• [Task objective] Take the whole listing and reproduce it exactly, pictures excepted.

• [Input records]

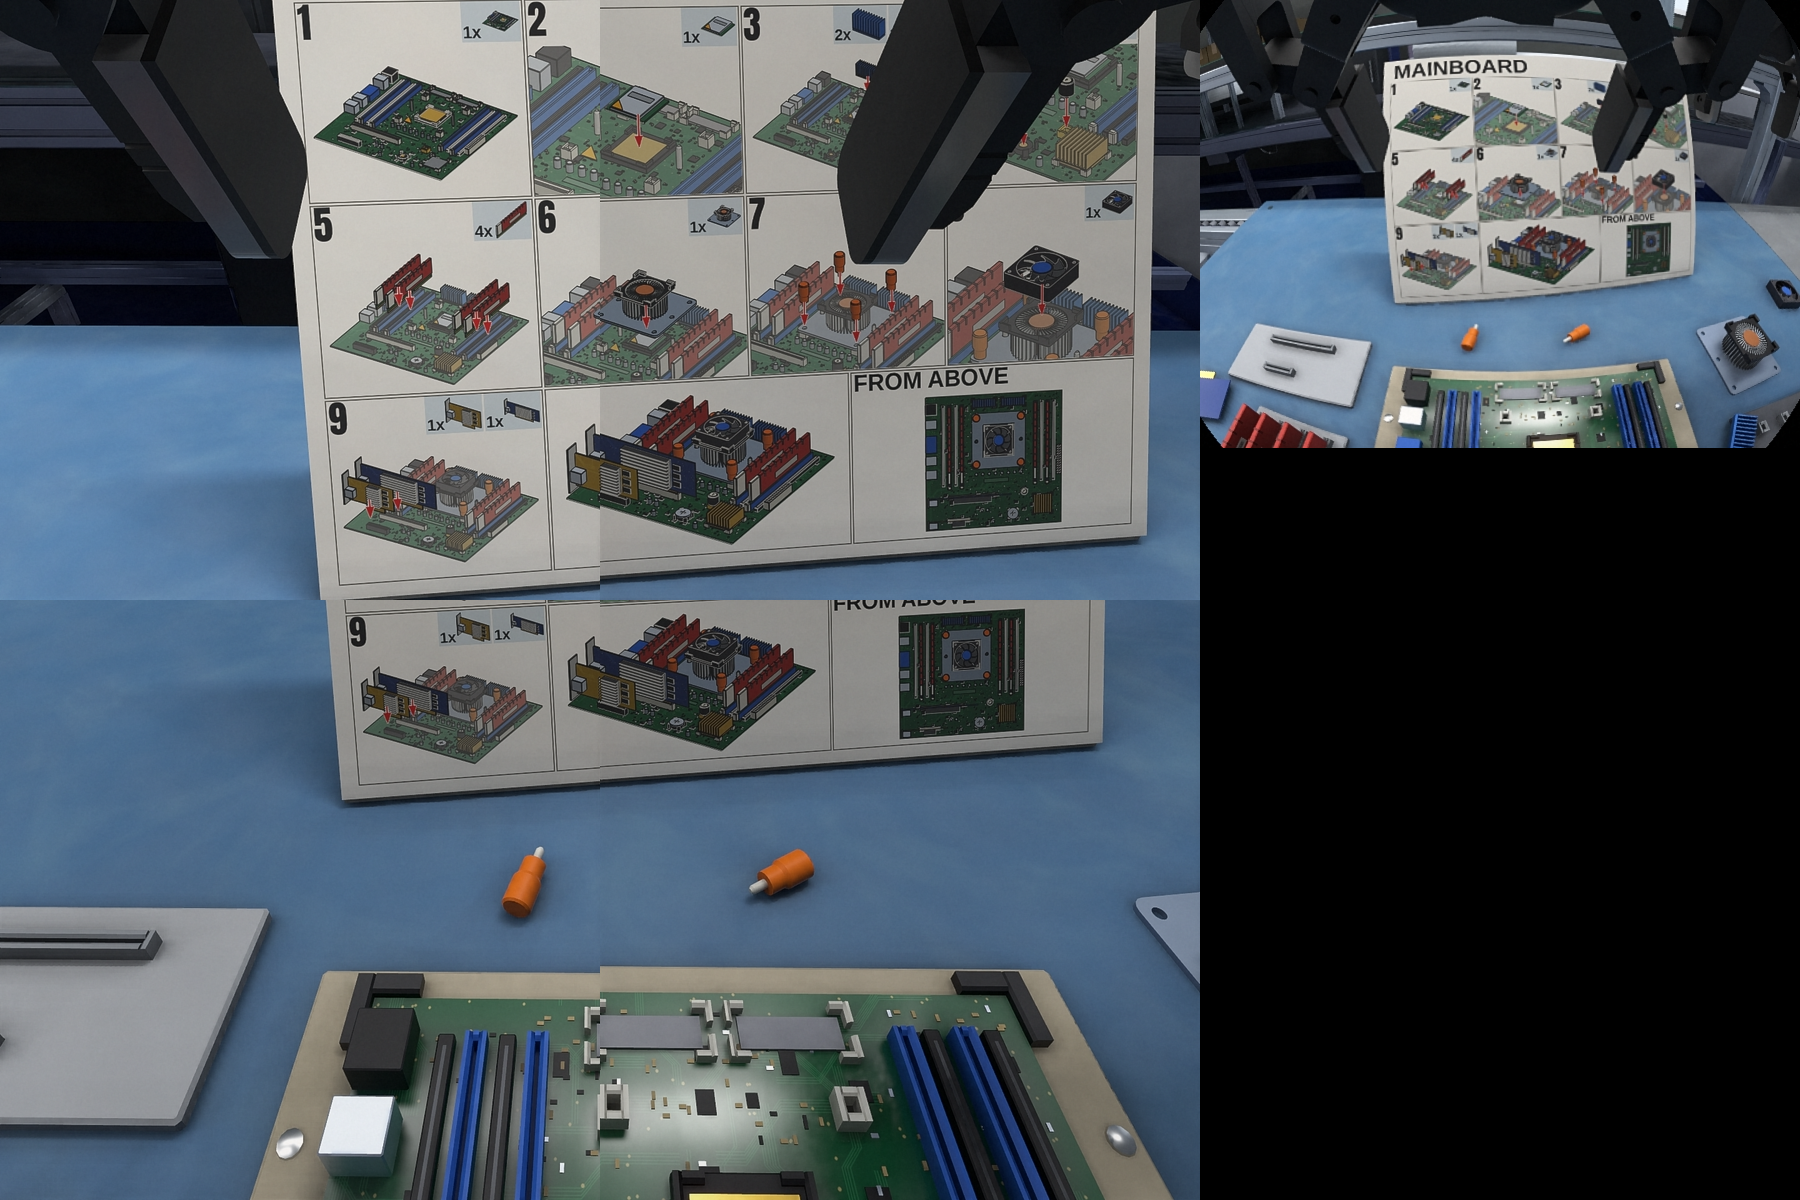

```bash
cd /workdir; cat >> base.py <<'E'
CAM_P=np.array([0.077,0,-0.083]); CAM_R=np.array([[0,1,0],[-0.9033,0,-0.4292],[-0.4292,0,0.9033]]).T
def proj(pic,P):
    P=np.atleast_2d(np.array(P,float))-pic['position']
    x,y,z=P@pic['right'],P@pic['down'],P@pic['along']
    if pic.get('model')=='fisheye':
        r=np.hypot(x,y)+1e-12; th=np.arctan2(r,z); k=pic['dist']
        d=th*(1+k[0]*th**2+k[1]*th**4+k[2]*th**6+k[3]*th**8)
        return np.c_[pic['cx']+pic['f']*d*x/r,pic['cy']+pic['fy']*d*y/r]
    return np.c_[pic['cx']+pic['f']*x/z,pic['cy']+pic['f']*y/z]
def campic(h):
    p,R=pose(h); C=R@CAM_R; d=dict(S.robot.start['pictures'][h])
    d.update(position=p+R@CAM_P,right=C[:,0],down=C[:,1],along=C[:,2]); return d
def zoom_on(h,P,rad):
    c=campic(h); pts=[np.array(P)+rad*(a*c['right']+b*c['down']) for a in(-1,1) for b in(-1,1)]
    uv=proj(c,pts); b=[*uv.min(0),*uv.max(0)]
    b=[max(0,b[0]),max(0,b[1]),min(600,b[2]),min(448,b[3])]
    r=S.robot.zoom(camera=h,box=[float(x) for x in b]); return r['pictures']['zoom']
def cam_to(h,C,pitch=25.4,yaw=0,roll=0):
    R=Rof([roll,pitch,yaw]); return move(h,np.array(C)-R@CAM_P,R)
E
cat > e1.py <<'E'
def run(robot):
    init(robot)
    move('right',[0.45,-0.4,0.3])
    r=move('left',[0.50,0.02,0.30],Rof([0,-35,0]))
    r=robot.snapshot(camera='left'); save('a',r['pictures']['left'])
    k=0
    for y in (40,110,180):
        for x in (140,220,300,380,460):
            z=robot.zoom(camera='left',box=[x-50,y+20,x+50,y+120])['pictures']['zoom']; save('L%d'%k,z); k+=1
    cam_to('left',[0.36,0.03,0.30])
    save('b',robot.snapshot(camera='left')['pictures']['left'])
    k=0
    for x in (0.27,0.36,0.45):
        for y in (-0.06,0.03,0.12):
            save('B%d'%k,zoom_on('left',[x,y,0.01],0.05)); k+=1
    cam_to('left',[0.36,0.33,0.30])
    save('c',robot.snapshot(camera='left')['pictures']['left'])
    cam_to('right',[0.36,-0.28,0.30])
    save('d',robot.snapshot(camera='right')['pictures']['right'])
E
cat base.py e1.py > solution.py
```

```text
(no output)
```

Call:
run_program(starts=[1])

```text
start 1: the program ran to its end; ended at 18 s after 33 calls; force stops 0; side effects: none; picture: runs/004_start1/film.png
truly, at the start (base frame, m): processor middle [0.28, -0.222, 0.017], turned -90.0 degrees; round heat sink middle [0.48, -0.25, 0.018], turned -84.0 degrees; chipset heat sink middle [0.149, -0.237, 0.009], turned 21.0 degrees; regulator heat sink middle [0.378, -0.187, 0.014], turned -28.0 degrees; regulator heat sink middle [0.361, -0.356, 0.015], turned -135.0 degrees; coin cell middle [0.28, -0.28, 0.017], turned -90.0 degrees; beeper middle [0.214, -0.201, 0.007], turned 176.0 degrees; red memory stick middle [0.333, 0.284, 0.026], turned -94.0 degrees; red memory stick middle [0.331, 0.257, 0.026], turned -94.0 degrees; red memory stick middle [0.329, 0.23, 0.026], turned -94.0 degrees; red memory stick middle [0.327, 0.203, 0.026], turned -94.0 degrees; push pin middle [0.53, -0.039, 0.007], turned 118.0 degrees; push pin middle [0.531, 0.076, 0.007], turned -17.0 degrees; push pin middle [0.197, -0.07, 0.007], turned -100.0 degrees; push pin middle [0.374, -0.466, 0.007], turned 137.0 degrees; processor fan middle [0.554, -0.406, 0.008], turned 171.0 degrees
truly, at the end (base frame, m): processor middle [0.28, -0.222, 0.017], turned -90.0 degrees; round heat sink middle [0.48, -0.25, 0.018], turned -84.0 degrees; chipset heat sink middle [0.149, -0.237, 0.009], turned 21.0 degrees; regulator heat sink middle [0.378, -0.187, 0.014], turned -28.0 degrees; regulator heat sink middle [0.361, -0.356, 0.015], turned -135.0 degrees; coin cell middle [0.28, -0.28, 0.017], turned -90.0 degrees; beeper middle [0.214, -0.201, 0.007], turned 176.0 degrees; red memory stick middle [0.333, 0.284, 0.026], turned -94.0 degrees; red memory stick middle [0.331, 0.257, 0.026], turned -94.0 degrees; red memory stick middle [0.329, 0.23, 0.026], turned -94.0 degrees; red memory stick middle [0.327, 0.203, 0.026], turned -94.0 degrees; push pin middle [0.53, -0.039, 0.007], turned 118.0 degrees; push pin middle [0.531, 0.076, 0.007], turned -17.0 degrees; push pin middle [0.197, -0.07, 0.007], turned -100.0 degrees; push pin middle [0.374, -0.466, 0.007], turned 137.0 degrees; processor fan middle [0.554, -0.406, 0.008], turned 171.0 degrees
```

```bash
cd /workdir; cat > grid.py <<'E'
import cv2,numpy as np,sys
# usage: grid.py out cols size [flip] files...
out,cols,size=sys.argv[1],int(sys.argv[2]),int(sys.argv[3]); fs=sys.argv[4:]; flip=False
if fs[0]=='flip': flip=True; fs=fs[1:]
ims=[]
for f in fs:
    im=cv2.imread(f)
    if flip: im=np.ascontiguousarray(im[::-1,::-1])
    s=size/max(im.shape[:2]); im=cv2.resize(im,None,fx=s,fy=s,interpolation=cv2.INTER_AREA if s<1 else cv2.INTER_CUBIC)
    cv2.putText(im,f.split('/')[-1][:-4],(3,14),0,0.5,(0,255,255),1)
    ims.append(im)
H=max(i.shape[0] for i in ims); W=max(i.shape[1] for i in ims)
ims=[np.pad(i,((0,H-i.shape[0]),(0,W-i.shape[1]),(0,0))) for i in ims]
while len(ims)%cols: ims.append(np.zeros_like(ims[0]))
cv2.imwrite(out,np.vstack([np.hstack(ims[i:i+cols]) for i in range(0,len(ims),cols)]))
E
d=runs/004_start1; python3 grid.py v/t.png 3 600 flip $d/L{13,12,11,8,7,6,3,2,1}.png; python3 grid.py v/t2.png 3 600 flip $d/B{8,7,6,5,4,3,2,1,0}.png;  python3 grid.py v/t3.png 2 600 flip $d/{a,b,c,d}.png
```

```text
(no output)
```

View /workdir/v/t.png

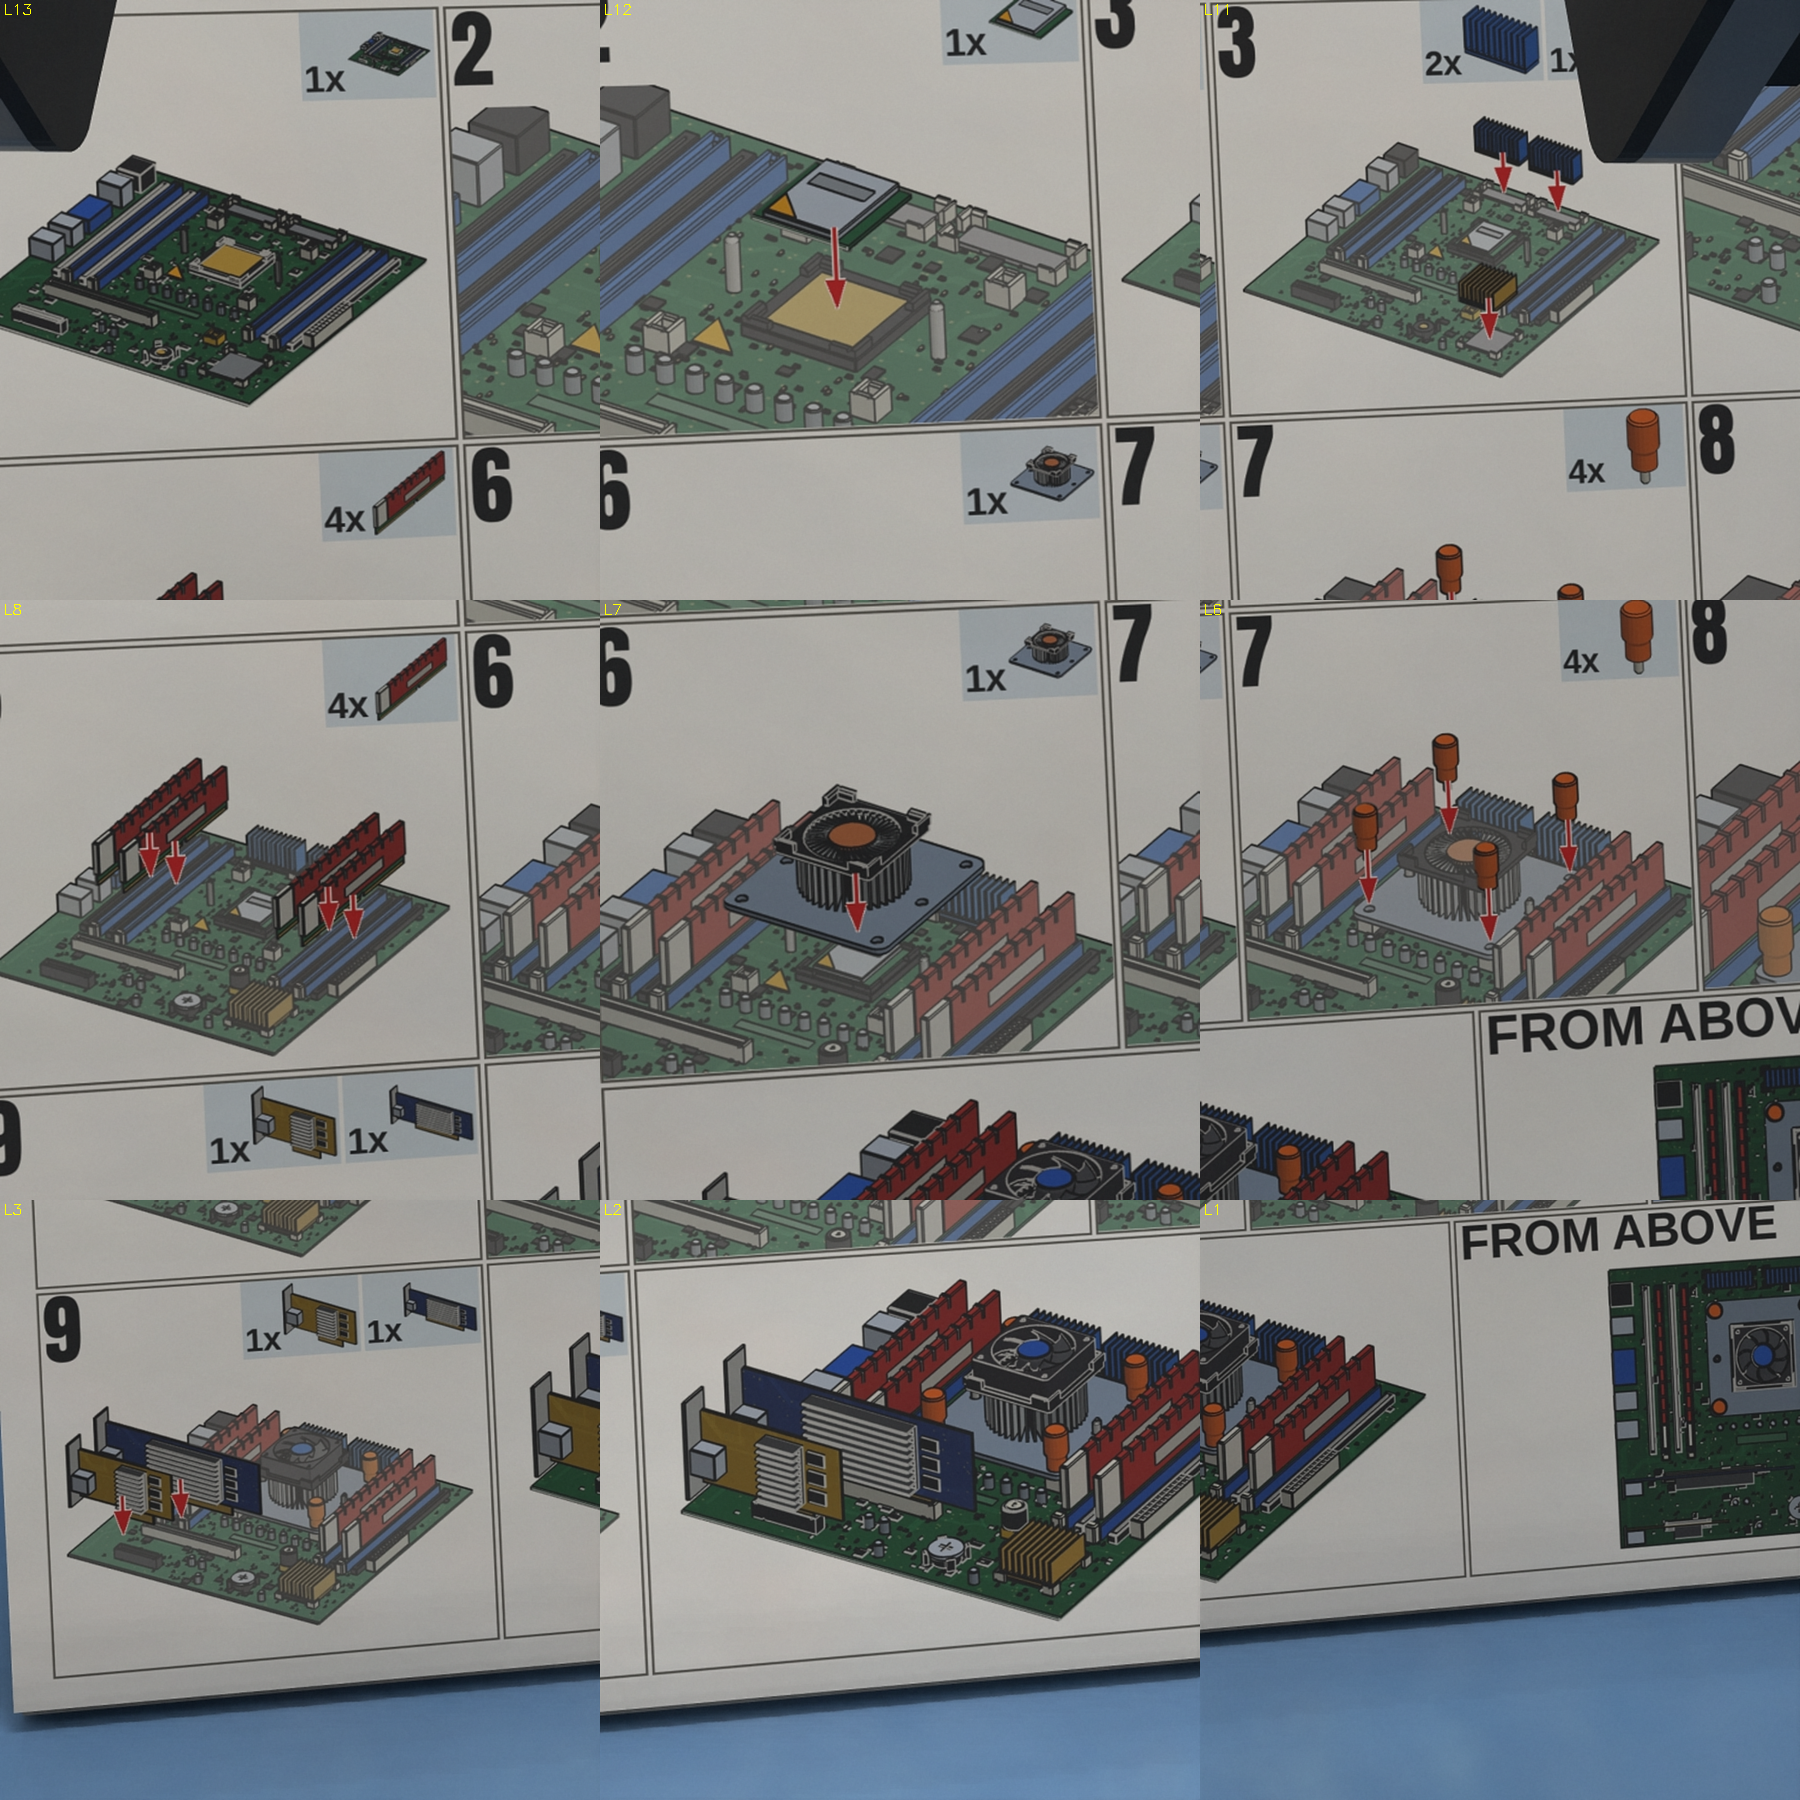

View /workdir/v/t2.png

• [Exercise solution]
```bash
cd /workdir; cat >> base.py <<'E'
CAM_P=np.array([0.077,0,-0.083]); CAM_R=np.array([[0,1,0],[-0.9033,0,-0.4292],[-0.4292,0,0.9033]]).T
def proj(pic,P):
    P=np.atleast_2d(np.array(P,float))-pic['position']
    x,y,z=P@pic['right'],P@pic['down'],P@pic['along']
    if pic.get('model')=='fisheye':
        r=np.hypot(x,y)+1e-12; th=np.arctan2(r,z); k=pic['dist']
        d=th*(1+k[0]*th**2+k[1]*th**4+k[2]*th**6+k[3]*th**8)
        return np.c_[pic['cx']+pic['f']*d*x/r,pic['cy']+pic['fy']*d*y/r]
    return np.c_[pic['cx']+pic['f']*x/z,pic['cy']+pic['f']*y/z]
def campic(h):
    p,R=pose(h); C=R@CAM_R; d=dict(S.robot.start['pictures'][h])
    d.update(position=p+R@CAM_P,right=C[:,0],down=C[:,1],along=C[:,2]); return d
def zoom_on(h,P,rad):
    c=campic(h); pts=[np.array(P)+rad*(a*c['right']+b*c['down']) for a in(-1,1) for b in(-1,1)]
    uv=proj(c,pts); b=[*uv.min(0),*uv.max(0)]
    b=[max(0,b[0]),max(0,b[1]),min(600,b[2]),min(448,b[3])]
    r=S.robot.zoom(camera=h,box=[float(x) for x in b]); return r['pictures']['zoom']
def cam_to(h,C,pitch=25.4,yaw=0,roll=0):
    R=Rof([roll,pitch,yaw]); return move(h,np.array(C)-R@CAM_P,R)
E
cat > e1.py <<'E'
def run(robot):
    init(robot)
    move('right',[0.45,-0.4,0.3])
    r=move('left',[0.50,0.02,0.30],Rof([0,-35,0]))
    r=robot.snapshot(camera='left'); save('a',r['pictures']['left'])
    k=0
    for y in (40,110,180):
        for x in (140,220,300,380,460):
            z=robot.zoom(camera='left',box=[x-50,y+20,x+50,y+120])['pictures']['zoom']; save('L%d'%k,z); k+=1
    cam_to('left',[0.36,0.03,0.30])
    save('b',robot.snapshot(camera='left')['pictures']['left'])
    k=0
    for x in (0.27,0.36,0.45):
        for y in (-0.06,0.03,0.12):
            save('B%d'%k,zoom_on('left',[x,y,0.01],0.05)); k+=1
    cam_to('left',[0.36,0.33,0.30])
    save('c',robot.snapshot(camera='left')['pictures']['left'])
    cam_to('right',[0.36,-0.28,0.30])
    save('d',robot.snapshot(camera='right')['pictures']['right'])
E
cat base.py e1.py > solution.py
```

```text
(no output)
```

Call:
run_program(starts=[1])

```text
start 1: the program ran to its end; ended at 18 s after 33 calls; force stops 0; side effects: none; picture: runs/004_start1/film.png
truly, at the start (base frame, m): processor middle [0.28, -0.222, 0.017], turned -90.0 degrees; round heat sink middle [0.48, -0.25, 0.018], turned -84.0 degrees; chipset heat sink middle [0.149, -0.237, 0.009], turned 21.0 degrees; regulator heat sink middle [0.378, -0.187, 0.014], turned -28.0 degrees; regulator heat sink middle [0.361, -0.356, 0.015], turned -135.0 degrees; coin cell middle [0.28, -0.28, 0.017], turned -90.0 degrees; beeper middle [0.214, -0.201, 0.007], turned 176.0 degrees; red memory stick middle [0.333, 0.284, 0.026], turned -94.0 degrees; red memory stick middle [0.331, 0.257, 0.026], turned -94.0 degrees; red memory stick middle [0.329, 0.23, 0.026], turned -94.0 degrees; red memory stick middle [0.327, 0.203, 0.026], turned -94.0 degrees; push pin middle [0.53, -0.039, 0.007], turned 118.0 degrees; push pin middle [0.531, 0.076, 0.007], turned -17.0 degrees; push pin middle [0.197, -0.07, 0.007], turned -100.0 degrees; push pin middle [0.374, -0.466, 0.007], turned 137.0 degrees; processor fan middle [0.554, -0.406, 0.008], turned 171.0 degrees
truly, at the end (base frame, m): processor middle [0.28, -0.222, 0.017], turned -90.0 degrees; round heat sink middle [0.48, -0.25, 0.018], turned -84.0 degrees; chipset heat sink middle [0.149, -0.237, 0.009], turned 21.0 degrees; regulator heat sink middle [0.378, -0.187, 0.014], turned -28.0 degrees; regulator heat sink middle [0.361, -0.356, 0.015], turned -135.0 degrees; coin cell middle [0.28, -0.28, 0.017], turned -90.0 degrees; beeper middle [0.214, -0.201, 0.007], turned 176.0 degrees; red memory stick middle [0.333, 0.284, 0.026], turned -94.0 degrees; red memory stick middle [0.331, 0.257, 0.026], turned -94.0 degrees; red memory stick middle [0.329, 0.23, 0.026], turned -94.0 degrees; red memory stick middle [0.327, 0.203, 0.026], turned -94.0 degrees; push pin middle [0.53, -0.039, 0.007], turned 118.0 degrees; push pin middle [0.531, 0.076, 0.007], turned -17.0 degrees; push pin middle [0.197, -0.07, 0.007], turned -100.0 degrees; push pin middle [0.374, -0.466, 0.007], turned 137.0 degrees; processor fan middle [0.554, -0.406, 0.008], turned 171.0 degrees
```

```bash
cd /workdir; cat > grid.py <<'E'
import cv2,numpy as np,sys
# usage: grid.py out cols size [flip] files...
out,cols,size=sys.argv[1],int(sys.argv[2]),int(sys.argv[3]); fs=sys.argv[4:]; flip=False
if fs[0]=='flip': flip=True; fs=fs[1:]
ims=[]
for f in fs:
    im=cv2.imread(f)
    if flip: im=np.ascontiguousarray(im[::-1,::-1])
    s=size/max(im.shape[:2]); im=cv2.resize(im,None,fx=s,fy=s,interpolation=cv2.INTER_AREA if s<1 else cv2.INTER_CUBIC)
    cv2.putText(im,f.split('/')[-1][:-4],(3,14),0,0.5,(0,255,255),1)
    ims.append(im)
H=max(i.shape[0] for i in ims); W=max(i.shape[1] for i in ims)
ims=[np.pad(i,((0,H-i.shape[0]),(0,W-i.shape[1]),(0,0))) for i in ims]
while len(ims)%cols: ims.append(np.zeros_like(ims[0]))
cv2.imwrite(out,np.vstack([np.hstack(ims[i:i+cols]) for i in range(0,len(ims),cols)]))
E
d=runs/004_start1; python3 grid.py v/t.png 3 600 flip $d/L{13,12,11,8,7,6,3,2,1}.png; python3 grid.py v/t2.png 3 600 flip $d/B{8,7,6,5,4,3,2,1,0}.png;  python3 grid.py v/t3.png 2 600 flip $d/{a,b,c,d}.png
```

```text
(no output)
```

View /workdir/v/t.png


View /workdir/v/t2.png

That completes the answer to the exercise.